Тут всё давило, терзало, кусало, подталкивало к побегу, испытывало на прочность, сводило с ума. Как будто шептало: «Ага! Попался! Ну, коль назвался беженцем, будь добр, ощути все богатство палитры чувств изгнанника!» Тут тебе и доисторический страх, преследующий род людской с момента появления на Земле; и распирающие чувства негодования, обиды, ревности; и библейская боязнь быть гонимым до конца дней; и такая модная, но все же мучительная ностальгия; легендарное одиночество; груз воспоминаний, тяжелеющий день ото дня; стеной надвигающаяся ненависть мира; жалость к себе; унижение и готовность унижаться; отвращение к себе и еще большее ко всем остальным; бюрократический пресс; способность стать ничем под его давлением и продолжать убывать до бесконечности; научиться на себе измерять бесконечное убывание всех подлинных достоинств человека; стать свободным от всех них навсегда; стать меньше, чем ничто; познать беспредельность ненависти ко всему остальному миру; отчаяние в чистом виде, помноженное на нечистоплотность помыслов, и так далее, и тому подобное… Все те обычные симптомы, которые написаны на лице каждого азулянта и по которым в толпе коренного населения его можно выделить так же просто, как по особой желтизне больного гепатитом. Всё то, с чем беженец живет каждый божий день. Все то, что, собственно, и делает его беженцем, даже если он таковым на самом деле и не является; все равно, даже если его деревню и не бомбят, он боится депорта еще больше, чем тот, чью уже разбомбили. Чувства уравнивают всех. Разве что тот, чья деревня спит спокойно, сам в лагере спать спокойно не может, потому что его могут запросто отправить домой, поэтому он еще и завидует тому, чью деревню спалили, и мечтает втайне, чтоб его деревню спалили тоже.

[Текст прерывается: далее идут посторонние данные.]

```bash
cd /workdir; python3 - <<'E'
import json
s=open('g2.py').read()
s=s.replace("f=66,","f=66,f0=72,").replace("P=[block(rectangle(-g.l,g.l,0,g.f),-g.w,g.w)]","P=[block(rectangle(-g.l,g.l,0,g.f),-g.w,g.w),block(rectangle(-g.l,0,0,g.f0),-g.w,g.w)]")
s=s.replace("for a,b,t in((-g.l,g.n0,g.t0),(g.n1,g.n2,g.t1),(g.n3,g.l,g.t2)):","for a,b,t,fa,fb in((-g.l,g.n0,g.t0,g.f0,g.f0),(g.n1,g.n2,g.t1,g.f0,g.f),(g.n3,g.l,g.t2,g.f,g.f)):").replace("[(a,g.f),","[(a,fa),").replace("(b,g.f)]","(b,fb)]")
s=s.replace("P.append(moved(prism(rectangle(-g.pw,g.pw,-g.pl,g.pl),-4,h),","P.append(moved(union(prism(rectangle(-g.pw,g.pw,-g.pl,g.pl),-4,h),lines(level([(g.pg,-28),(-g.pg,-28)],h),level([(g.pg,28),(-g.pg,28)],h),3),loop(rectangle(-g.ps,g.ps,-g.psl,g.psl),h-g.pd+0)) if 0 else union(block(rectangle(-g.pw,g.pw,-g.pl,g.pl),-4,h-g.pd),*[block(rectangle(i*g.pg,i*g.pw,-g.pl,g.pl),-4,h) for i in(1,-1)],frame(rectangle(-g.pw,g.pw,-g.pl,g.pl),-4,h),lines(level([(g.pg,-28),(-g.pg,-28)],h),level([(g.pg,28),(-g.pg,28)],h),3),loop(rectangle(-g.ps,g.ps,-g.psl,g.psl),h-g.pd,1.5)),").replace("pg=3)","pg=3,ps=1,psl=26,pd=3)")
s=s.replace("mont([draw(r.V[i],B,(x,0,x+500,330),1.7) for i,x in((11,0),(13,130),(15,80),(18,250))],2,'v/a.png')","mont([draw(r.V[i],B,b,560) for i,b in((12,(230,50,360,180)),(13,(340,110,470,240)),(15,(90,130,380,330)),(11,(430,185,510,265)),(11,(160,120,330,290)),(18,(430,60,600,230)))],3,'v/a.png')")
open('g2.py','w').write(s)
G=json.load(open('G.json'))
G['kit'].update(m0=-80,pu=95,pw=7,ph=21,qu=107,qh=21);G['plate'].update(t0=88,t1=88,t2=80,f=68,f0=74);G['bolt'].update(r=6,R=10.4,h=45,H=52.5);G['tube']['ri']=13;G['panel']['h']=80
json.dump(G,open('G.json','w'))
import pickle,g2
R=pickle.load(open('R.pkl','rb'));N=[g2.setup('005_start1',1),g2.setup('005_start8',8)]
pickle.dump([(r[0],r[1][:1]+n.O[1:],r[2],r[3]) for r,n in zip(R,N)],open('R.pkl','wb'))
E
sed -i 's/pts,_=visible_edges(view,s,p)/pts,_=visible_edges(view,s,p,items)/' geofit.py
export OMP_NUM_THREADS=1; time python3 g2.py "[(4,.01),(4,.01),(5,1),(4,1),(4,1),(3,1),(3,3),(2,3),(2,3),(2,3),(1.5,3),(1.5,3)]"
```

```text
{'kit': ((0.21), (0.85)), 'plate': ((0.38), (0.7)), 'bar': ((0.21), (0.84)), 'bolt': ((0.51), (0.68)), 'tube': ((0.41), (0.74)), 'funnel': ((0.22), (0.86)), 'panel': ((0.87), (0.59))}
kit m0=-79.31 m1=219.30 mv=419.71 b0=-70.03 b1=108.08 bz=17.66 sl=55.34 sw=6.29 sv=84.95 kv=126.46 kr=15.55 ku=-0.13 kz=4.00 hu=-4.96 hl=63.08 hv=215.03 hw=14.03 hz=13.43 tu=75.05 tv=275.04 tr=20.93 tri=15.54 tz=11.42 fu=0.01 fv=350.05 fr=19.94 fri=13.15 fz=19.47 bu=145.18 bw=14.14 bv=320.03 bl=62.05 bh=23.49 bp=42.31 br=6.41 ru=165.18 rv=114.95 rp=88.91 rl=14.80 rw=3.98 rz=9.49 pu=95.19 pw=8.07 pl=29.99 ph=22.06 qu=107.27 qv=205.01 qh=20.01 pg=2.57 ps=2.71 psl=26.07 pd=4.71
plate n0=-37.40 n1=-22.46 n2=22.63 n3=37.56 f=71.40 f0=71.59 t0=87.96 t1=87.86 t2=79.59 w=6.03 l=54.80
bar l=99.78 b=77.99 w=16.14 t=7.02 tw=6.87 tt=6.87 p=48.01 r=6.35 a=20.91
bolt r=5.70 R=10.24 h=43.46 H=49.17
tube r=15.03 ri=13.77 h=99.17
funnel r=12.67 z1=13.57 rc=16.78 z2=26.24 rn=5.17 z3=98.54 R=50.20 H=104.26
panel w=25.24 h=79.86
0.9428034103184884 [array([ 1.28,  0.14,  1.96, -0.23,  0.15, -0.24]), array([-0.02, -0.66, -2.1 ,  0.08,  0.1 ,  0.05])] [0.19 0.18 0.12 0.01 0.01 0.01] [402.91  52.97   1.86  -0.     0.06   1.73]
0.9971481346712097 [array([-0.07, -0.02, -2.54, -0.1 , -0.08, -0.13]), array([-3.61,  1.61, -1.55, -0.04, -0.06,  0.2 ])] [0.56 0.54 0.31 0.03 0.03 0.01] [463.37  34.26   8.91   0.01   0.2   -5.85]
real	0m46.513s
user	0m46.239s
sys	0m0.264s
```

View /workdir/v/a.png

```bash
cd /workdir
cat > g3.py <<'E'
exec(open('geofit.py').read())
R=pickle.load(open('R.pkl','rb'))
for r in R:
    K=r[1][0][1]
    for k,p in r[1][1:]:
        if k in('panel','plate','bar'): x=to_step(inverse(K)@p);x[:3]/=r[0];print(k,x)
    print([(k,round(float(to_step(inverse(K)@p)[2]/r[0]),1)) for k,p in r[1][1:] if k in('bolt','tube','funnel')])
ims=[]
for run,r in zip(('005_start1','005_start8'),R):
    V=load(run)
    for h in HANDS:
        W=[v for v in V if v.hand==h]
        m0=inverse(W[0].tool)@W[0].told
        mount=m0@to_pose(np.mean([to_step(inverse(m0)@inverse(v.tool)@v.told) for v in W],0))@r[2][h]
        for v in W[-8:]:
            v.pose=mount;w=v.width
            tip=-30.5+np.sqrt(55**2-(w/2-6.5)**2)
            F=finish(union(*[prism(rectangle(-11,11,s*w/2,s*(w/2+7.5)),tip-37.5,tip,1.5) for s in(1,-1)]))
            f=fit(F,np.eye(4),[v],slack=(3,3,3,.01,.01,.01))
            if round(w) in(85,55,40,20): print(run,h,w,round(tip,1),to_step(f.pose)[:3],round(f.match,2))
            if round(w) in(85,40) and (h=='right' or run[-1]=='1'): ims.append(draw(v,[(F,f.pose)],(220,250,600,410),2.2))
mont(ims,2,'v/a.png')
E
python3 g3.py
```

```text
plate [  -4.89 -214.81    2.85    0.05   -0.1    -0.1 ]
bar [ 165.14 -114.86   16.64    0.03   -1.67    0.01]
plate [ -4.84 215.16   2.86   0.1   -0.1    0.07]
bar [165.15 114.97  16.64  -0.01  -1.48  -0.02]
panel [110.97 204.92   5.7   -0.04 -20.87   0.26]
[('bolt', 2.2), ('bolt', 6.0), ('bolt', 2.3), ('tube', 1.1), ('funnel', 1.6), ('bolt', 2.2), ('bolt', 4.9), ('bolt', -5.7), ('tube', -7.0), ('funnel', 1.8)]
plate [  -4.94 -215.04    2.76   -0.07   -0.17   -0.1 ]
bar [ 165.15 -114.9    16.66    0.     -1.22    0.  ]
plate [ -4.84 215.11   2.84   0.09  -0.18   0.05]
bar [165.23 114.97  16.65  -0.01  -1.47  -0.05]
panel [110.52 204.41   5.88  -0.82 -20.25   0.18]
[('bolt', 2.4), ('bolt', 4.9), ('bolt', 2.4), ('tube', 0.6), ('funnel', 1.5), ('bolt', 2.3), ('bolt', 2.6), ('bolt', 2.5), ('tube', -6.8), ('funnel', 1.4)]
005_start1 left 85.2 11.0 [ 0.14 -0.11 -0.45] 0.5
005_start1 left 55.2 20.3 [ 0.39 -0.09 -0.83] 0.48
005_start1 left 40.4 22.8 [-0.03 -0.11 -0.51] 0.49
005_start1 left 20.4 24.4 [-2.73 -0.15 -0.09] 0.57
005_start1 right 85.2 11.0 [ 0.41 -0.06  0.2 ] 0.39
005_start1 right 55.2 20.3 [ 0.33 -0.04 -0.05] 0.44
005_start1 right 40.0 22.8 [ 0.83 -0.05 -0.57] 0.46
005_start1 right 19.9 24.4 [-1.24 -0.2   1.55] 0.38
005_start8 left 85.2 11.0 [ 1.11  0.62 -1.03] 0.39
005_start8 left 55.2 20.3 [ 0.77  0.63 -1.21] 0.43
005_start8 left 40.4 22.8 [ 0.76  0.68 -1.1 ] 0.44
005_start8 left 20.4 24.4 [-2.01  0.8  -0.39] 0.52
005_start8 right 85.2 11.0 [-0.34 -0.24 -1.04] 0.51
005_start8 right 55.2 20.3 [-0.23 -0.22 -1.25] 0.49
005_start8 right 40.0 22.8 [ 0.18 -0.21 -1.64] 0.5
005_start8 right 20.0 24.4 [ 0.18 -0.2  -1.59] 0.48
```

В лагере человек пробуждался с этим давящим на грудь и горло сжимающим сложным набором чувств. Люди вставали с этой удавкой на шее. С этой уже вставшей комом в горле обидой. С этими в узел завязавшимися чувствами в животе, с воспаленными глазами, почти на ощупь выбирались они из своих комнат, сплющенные, и брели в поисках кого-нибудь, кому бы сбыть эту тяжесть, на кого бы перевалить этот груз, кто бы помог ослабить этот узел, на кого бы вытолкнуть из горла этот ком. Люди начинали висельниками слоняться по лагерю. Сталкиваясь в коридорах, они начинали делиться переживаниями, рассказывая ночные кошмары, заражая друг друга ощущением тревоги (как будто становилось легче, если заразить этой тревогой другого). Они заводили разговоры, и разговоры заводили их, и как механические игрушки, чумные, взвинченные, они снимались с места и топали дальше в поисках кого-то еще, кто бы их успокоил. К ним липли другие, такие же одержимые, больные, взъерошенные. Их становилось все больше, больше… И это размножение страха и беспокойства начиналось с самого утра.
Все накопленное за ночь – думы и чувства, которыми болеет обычный азулянт, – вырывалось из человека с умноженной силой. Словно ты умер за ночь, а утро тебя реанимировало, вскрыло, привело в чувства электрическим шоком и приказало жить. И вот ты стонешь в постели, задаваясь извечным вопросом «на кой?..»
Так было устроено утро в лагере Фарсетруп. Оно включалось, как некий механизм. Оно прорабатывалось, шаг за шагом, как некий ритуал или процедура. Оно шлифовало нас всех, как строевые упражнения. Утро должно было являться, как палач с набором инструментов для предписанных дисциплинарной комиссией оздоровительных пыток. Инструменты были обычные. Утренний свет, холодок, различные звуки.
Свет, босоногий и зябкий, входил осторожно и неуверенно, как молодой робкий вор, но, изучив обстановку и быстро освоившись, набирал каждую минуту силу и хамовитость, становясь вскоре участливым, ко всему любопытным, и вот уже навязчивый, синий и бледный, он лез в душу лампой патологоанатома, выворачивая нутро наизнанку.
Этот свет почему-то был металлический, или даже стеклянный, совершенно сюрреалистический и циничный, он беспрепятственно вторгался внутрь и начинал жать, жать, точно его качала в каком-нибудь подвале ото всех сокрытая, скрежещущая всеми суставами динамо-машина. От этой едва зримой дрожи становилось нехорошо на сердце, как-то особенно тревожно, и вскоре начинал бить озноб. Это и был холодок. Он крался, как дух по мертвецкой, как беспризорный призрак, вот только что освободившийся от бренности плоти и еще не знающий ни чем себя занять, ни куда бы приткнуться, ходил и щипал спящие тела наугад и наудачу, авось проскользнет.